27th/28th October 2014 – 8th January 2015: Ceres in Sagittarius

by Sarah on 22/10/2014

 

 Ceres in Sagittarius, attachments, love and loss, faith and hope, spiritual expansion, open heart

 

The Butterfly Effect

by

Sarah Varcas

 
Asteroid Ceres enters Sagittarius at 10:05 pm GMT on 27th October. Ceres speaks to us of attachments and where we develop them. Of the identifications we make which either help or hinder our sense of self-worth. She speaks of the gains and losses which pepper our lives and points to the potential loss alive at the heart of every connection we make, be it with another person, a material object, an identity, belief system or lifestyle. For whatever means something to us, no matter the amount of pleasure we receive from it, the shifting nature of life inevitably means loss may be just around the corner, hidden from view but on the advance. Or it may not be, but we cannot tell either way. Such are the uncertainties of life: within every gain lies intrinsic loss and vice versa.

As she enters the sign of Sagittarius, replacing Mars who has moved on to Capricorn, Ceres reminds us that the more we broaden our horizons the greater our ability to maintain resilience in the face of life’s inevitable losses. Whatever the recent eclipse season has brought to our door, be it joy or sorrow, famine or feast, Ceres lifts up our eyes now, to face the future with hope rather than fear, and faith not suspicion. The more we can do this the greater our ability to ride the waves of change and loss, not be overcome by them. Sometimes life changes in the blink of an eye, never to be the same again. A loved one dies, our health suddenly fails, we lose something or someone that meant the very world to us. Or perhaps we simply see ourselves in the harsh light of day and can no longer deny or avoid what we see. These experiences which seem to shift the very ground beneath our feet are plentiful at this time when the cosmos is moving piece by piece to realign Uranus with Pluto for their next show of strength in December.

But Ceres holds our hand now and bids us expand rather than contract in the face of challenge. It may feel counter-intuitive for all of life is programmed for self-protection above all else and we are no different! However, she exhorts us in full knowledge that if we can do this – broaden our horizons, seek a different way, focus on a future that is different to the present if the present feels empty of promise – we are creating the very source of our own healing. She bids us now to heal into our future, not to dread it from the standpoint of present pain.

This continued expansion no matter what necessitates that we repeatedly refuse to identify with anything which cannot expand with us, and therein lies the rub, for much of what we embrace as part of our self and identity is anything but expansive! So often we seek security over and above the freedom of expansion and thereby connect most strongly with those things which remain the same, predictably stable and securely familiar. We define ourselves a certain way which makes us feel better about ourselves and then stick to it even in the face of all evidence that we may have actually changed, if we were even really that way in the first place! We identify with our material goods, our home and lifestyle, the accolades handed down by society for hard work and commitment, only to find eventually that far from liberating they become burdensome, limiting our options as we have more and more ‘stuff’ to accommodate and protect as we go. We invest our all into relationships and friendships, partnerships and alliances, only to discover that our own changes and those of others render these allegiances increasingly problematic as we cling ever harder to what we suspect may in fact be a sinking ship.

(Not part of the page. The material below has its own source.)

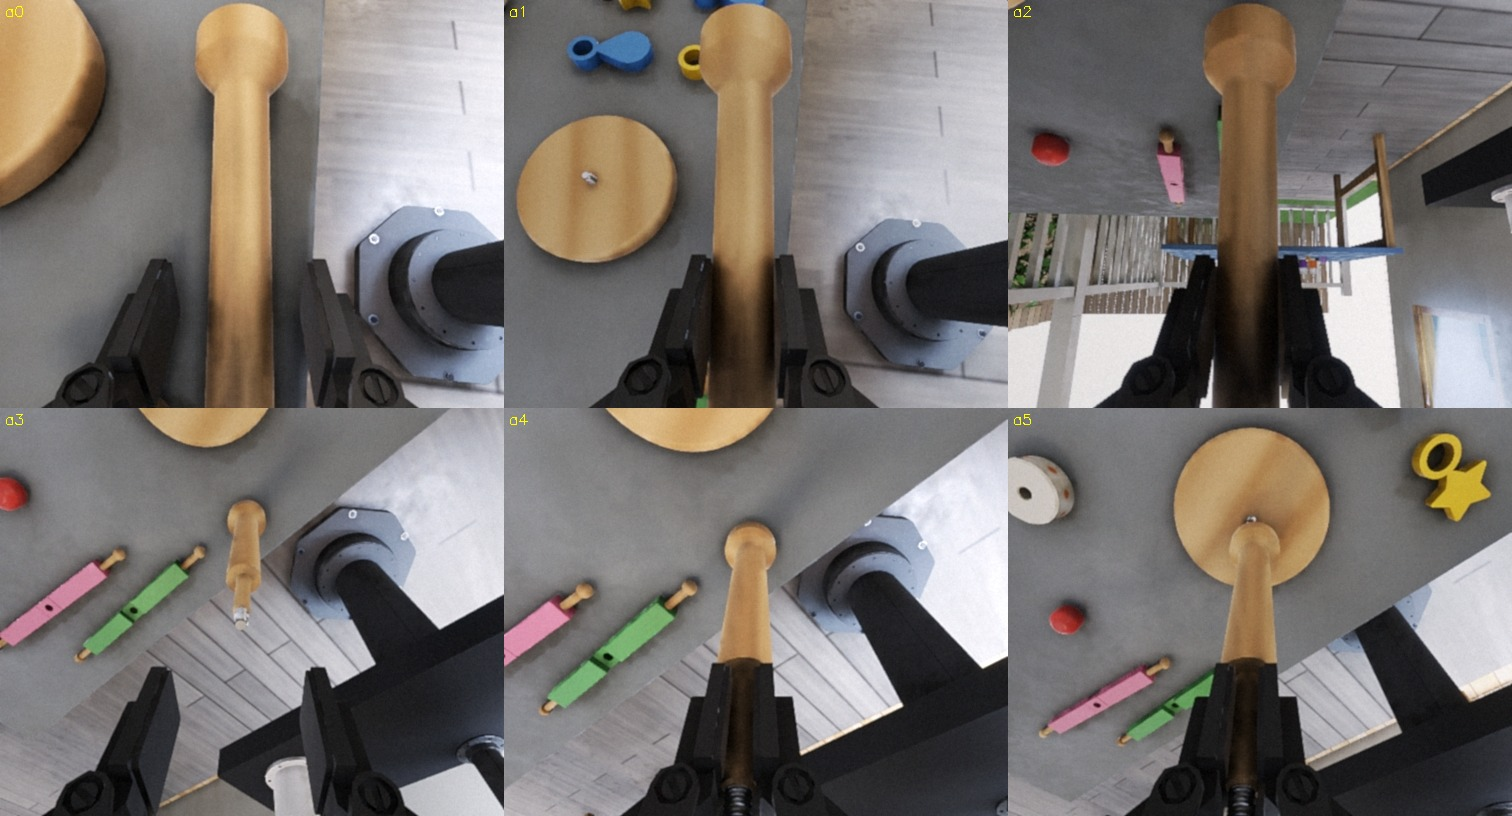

It is this clinging which Ceres points to now. It is not, she tells us, that relationships are wrong or that we shouldn’t enjoy the material fruits of our labours. It is simply that doing so with a mindset that expects them to remain the same, never change, never let us down or fall away is a recipe for suffering right there! To reach a plateau – in love, in material possession, in identity and achievement – and then stop sets in motion the wheels of loss, if not immediately then in due course, for everything follows its own nature and begins to diminish just as it once reached its own fullness and potential. But if we can embrace all of these things with eyes wide open to the fleeting nature of life’s pleasures, our embrace can be fuller in the present. We can live them and love them with a heart aflame with appreciation, whilst we continue to expand, beyond and beyond again, allowing our spirit to become ever vaster.

‘Love like it’s going out of fashion’, Ceres, whispers. ‘Embrace pleasure like you need it to breathe. And know beyond a shadow of doubt that life can change at the flap of a butterfly’s wing’. Heeding her message will help us all taste the sweet nectar of life without hesitation and embrace blessings as they arise, secure in the knowledge that beyond all of these lays the truly peaceful heart, forever open, forever expanding. This heart embraces everything – the loves and the losses, the highs and the lows – whilst claiming none as its own on its journey ever deeper into the Divine.